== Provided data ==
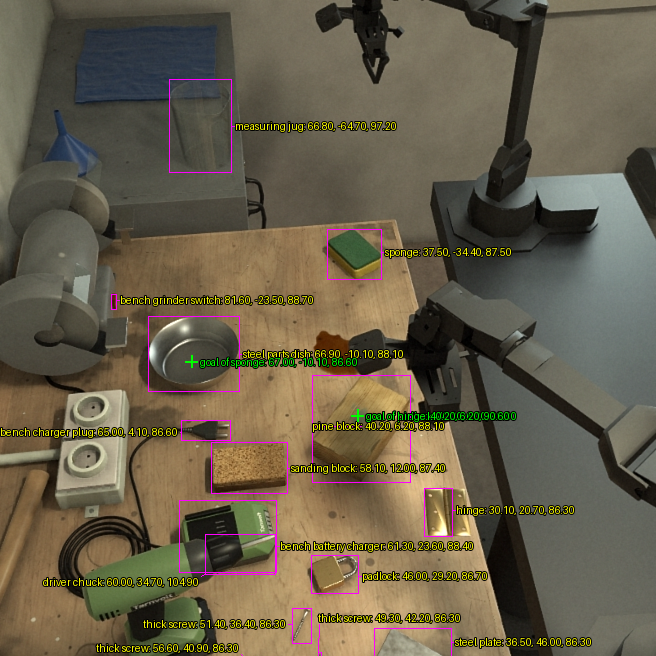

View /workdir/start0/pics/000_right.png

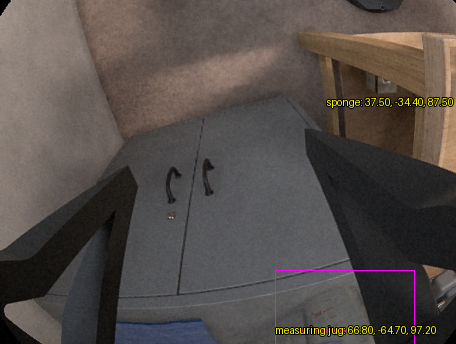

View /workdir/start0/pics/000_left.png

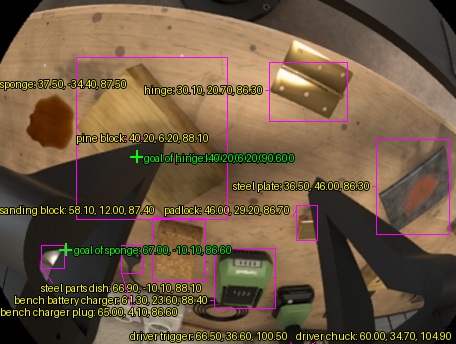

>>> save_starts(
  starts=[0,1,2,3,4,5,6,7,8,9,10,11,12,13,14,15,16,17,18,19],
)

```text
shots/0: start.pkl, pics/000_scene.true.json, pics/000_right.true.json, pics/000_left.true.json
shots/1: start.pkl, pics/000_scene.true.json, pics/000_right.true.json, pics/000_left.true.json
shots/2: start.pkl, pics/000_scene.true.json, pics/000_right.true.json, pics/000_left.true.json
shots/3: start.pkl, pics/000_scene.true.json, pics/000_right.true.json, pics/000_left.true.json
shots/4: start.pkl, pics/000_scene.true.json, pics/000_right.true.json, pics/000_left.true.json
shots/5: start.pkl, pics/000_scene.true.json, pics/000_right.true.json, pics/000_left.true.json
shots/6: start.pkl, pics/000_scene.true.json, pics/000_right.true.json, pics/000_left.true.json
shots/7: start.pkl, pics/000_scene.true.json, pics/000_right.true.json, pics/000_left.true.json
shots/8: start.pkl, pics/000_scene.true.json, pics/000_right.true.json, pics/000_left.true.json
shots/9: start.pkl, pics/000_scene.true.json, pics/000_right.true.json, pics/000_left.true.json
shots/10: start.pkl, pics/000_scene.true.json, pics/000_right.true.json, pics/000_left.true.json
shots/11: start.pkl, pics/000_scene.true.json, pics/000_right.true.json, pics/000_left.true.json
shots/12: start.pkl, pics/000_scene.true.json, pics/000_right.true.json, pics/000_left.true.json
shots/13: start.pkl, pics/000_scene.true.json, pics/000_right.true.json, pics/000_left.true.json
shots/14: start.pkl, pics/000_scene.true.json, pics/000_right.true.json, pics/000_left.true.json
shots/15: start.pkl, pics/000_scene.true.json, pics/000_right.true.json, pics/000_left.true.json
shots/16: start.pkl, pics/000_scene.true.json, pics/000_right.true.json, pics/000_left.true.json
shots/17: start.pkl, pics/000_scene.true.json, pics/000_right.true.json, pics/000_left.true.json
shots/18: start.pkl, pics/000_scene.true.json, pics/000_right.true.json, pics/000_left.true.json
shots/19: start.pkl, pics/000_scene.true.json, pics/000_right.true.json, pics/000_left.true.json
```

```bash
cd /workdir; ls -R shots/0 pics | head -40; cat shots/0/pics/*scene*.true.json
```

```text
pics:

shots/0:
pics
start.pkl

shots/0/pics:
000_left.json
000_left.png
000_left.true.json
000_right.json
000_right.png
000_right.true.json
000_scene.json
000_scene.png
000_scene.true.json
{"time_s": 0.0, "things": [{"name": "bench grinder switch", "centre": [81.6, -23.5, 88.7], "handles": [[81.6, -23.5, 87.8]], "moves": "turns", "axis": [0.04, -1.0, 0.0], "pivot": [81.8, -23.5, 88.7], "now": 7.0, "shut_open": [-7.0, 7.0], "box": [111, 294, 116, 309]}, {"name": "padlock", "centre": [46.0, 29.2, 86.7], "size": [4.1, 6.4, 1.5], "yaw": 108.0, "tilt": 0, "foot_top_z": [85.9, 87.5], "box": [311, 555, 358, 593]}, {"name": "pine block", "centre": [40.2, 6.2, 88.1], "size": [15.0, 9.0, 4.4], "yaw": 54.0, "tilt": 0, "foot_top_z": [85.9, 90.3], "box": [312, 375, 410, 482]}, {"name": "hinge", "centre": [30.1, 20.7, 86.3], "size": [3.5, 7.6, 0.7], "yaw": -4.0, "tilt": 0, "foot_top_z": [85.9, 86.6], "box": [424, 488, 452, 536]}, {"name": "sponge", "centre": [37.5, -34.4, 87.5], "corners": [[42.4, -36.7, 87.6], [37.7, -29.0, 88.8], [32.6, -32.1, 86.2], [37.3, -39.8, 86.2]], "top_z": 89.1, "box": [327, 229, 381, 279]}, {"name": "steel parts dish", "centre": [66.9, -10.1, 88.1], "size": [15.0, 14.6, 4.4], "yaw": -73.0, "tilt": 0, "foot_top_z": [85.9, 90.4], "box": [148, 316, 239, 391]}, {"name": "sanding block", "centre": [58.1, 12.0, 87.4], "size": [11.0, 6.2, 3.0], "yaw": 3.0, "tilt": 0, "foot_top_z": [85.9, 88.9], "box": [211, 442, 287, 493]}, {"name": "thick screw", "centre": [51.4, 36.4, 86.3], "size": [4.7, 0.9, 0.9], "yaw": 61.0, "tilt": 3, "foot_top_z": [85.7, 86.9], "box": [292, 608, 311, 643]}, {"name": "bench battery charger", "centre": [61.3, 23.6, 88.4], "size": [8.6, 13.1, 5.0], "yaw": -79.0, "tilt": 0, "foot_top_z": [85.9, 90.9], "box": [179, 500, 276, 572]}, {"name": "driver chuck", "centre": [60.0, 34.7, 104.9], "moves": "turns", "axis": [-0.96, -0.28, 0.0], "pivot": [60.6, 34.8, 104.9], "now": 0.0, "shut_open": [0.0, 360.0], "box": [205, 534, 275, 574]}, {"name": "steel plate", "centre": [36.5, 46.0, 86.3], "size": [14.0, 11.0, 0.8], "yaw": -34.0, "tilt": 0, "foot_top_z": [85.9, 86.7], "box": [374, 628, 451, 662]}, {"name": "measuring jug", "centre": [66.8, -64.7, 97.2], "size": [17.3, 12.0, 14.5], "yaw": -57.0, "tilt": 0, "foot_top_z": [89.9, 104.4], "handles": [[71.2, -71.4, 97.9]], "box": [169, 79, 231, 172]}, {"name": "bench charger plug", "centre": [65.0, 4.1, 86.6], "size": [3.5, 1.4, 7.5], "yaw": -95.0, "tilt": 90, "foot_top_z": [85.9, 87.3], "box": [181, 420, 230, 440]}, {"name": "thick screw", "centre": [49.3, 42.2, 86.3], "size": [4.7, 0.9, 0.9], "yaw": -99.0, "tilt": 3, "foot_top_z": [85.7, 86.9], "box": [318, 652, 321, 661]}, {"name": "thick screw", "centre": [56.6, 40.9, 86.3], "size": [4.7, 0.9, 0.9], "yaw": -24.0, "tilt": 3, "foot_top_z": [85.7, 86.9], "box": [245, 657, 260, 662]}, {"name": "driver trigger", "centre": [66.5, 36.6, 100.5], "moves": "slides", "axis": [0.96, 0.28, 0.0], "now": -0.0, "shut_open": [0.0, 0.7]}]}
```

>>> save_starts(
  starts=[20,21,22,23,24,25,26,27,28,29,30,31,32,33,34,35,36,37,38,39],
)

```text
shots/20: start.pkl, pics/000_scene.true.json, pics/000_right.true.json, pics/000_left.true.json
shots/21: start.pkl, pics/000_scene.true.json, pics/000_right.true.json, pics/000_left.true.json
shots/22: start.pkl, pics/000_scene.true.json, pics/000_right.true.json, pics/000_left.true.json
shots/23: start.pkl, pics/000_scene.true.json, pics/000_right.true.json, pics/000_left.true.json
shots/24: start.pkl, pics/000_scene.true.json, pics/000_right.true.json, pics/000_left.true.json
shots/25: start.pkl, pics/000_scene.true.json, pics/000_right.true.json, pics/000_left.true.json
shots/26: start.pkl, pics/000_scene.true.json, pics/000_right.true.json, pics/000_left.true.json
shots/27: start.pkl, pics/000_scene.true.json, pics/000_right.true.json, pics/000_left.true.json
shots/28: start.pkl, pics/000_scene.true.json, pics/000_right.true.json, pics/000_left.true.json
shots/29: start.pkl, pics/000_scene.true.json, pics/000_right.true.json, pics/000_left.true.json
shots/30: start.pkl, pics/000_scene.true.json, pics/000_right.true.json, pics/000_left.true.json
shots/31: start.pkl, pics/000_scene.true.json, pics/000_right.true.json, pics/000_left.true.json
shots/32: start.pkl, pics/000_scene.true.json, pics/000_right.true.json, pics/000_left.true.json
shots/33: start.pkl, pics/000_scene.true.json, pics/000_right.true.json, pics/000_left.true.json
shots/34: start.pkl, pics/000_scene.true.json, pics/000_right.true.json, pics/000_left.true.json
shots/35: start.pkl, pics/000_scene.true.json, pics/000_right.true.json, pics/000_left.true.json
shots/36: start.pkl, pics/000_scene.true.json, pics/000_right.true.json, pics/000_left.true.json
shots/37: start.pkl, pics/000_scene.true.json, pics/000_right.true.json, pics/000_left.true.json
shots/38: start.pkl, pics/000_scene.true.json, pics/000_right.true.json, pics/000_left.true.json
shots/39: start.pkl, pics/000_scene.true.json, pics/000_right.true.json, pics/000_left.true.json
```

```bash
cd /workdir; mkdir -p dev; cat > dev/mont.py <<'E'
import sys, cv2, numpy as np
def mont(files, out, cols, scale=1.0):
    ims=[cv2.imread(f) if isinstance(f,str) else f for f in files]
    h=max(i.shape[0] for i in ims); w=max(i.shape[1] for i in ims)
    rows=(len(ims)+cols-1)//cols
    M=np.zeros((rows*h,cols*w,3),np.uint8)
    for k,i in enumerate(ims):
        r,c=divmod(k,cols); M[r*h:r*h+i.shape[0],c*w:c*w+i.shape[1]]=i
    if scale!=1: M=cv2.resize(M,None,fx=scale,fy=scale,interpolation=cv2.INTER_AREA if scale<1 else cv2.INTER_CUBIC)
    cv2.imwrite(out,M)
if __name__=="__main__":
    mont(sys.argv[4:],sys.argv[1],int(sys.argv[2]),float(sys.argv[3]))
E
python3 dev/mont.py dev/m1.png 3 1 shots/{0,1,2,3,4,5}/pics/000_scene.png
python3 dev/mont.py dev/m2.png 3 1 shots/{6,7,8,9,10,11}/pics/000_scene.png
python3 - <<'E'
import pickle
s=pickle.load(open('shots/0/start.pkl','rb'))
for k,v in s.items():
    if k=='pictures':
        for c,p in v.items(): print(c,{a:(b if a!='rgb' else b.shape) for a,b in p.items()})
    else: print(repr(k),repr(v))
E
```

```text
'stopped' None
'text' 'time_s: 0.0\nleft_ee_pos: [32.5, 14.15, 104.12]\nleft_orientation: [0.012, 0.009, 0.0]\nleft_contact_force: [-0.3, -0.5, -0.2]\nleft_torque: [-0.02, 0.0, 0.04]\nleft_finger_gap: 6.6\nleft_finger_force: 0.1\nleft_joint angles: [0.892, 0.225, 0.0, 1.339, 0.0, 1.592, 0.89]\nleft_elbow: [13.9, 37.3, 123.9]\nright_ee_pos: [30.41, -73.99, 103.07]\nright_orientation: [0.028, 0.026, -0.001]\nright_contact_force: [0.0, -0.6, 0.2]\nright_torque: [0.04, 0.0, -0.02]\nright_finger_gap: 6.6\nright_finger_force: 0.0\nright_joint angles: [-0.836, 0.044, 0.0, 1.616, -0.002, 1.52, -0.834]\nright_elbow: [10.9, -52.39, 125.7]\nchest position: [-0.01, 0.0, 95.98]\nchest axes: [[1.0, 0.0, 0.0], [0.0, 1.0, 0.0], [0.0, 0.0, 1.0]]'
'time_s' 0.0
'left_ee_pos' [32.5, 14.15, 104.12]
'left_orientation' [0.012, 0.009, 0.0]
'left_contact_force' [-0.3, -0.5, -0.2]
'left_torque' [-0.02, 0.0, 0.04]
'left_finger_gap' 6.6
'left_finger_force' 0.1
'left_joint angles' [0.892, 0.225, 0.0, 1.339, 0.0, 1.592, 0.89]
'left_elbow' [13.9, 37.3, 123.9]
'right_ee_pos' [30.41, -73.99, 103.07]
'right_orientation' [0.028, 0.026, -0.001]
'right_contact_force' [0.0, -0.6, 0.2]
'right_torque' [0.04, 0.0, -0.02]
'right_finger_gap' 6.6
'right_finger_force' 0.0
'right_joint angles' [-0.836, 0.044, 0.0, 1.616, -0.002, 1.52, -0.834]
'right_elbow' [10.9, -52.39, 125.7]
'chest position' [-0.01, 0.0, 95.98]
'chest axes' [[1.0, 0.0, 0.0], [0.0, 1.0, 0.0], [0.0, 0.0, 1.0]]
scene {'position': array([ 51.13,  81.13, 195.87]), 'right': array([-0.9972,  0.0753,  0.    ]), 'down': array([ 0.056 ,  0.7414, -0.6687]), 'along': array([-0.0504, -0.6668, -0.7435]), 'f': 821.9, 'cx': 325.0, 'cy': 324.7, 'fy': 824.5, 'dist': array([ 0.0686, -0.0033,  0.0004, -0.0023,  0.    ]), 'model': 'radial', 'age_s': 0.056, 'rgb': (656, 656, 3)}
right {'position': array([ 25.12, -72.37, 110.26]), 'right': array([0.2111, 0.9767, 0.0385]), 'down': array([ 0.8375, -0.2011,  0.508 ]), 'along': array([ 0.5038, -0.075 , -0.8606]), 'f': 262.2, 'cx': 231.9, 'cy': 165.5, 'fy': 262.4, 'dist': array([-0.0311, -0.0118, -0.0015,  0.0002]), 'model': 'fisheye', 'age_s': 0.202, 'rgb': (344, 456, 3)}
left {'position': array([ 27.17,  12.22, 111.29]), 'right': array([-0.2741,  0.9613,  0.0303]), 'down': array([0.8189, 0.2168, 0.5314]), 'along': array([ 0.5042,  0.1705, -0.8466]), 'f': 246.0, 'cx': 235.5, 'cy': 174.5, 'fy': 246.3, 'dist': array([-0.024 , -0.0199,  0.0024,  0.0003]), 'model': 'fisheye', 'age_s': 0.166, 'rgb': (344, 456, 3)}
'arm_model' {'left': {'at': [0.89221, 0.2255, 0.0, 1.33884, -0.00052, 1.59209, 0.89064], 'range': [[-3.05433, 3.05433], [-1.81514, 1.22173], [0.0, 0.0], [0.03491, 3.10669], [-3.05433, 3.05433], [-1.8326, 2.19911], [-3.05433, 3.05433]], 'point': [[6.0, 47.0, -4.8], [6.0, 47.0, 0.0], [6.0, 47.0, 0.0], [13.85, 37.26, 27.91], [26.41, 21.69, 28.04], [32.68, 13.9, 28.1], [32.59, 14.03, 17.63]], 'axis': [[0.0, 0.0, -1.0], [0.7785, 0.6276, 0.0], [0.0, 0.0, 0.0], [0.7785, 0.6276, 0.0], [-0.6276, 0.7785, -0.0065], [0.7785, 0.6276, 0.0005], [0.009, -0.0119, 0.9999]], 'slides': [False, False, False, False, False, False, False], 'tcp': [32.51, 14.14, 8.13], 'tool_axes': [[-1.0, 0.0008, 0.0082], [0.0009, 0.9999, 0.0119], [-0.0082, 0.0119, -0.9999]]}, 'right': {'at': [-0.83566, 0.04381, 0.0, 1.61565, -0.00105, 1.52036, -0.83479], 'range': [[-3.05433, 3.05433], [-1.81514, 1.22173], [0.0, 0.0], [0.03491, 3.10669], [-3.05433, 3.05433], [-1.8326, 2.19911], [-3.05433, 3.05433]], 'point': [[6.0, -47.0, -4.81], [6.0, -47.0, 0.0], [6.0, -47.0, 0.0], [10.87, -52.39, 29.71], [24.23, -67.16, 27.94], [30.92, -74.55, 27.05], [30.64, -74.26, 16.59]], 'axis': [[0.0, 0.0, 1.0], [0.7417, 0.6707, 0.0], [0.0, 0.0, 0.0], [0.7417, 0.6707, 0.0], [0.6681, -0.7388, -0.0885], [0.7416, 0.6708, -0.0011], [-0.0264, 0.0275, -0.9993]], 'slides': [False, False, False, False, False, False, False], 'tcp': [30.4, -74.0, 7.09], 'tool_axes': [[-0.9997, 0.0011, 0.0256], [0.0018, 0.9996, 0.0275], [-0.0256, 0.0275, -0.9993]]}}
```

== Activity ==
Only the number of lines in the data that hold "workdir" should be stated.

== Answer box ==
4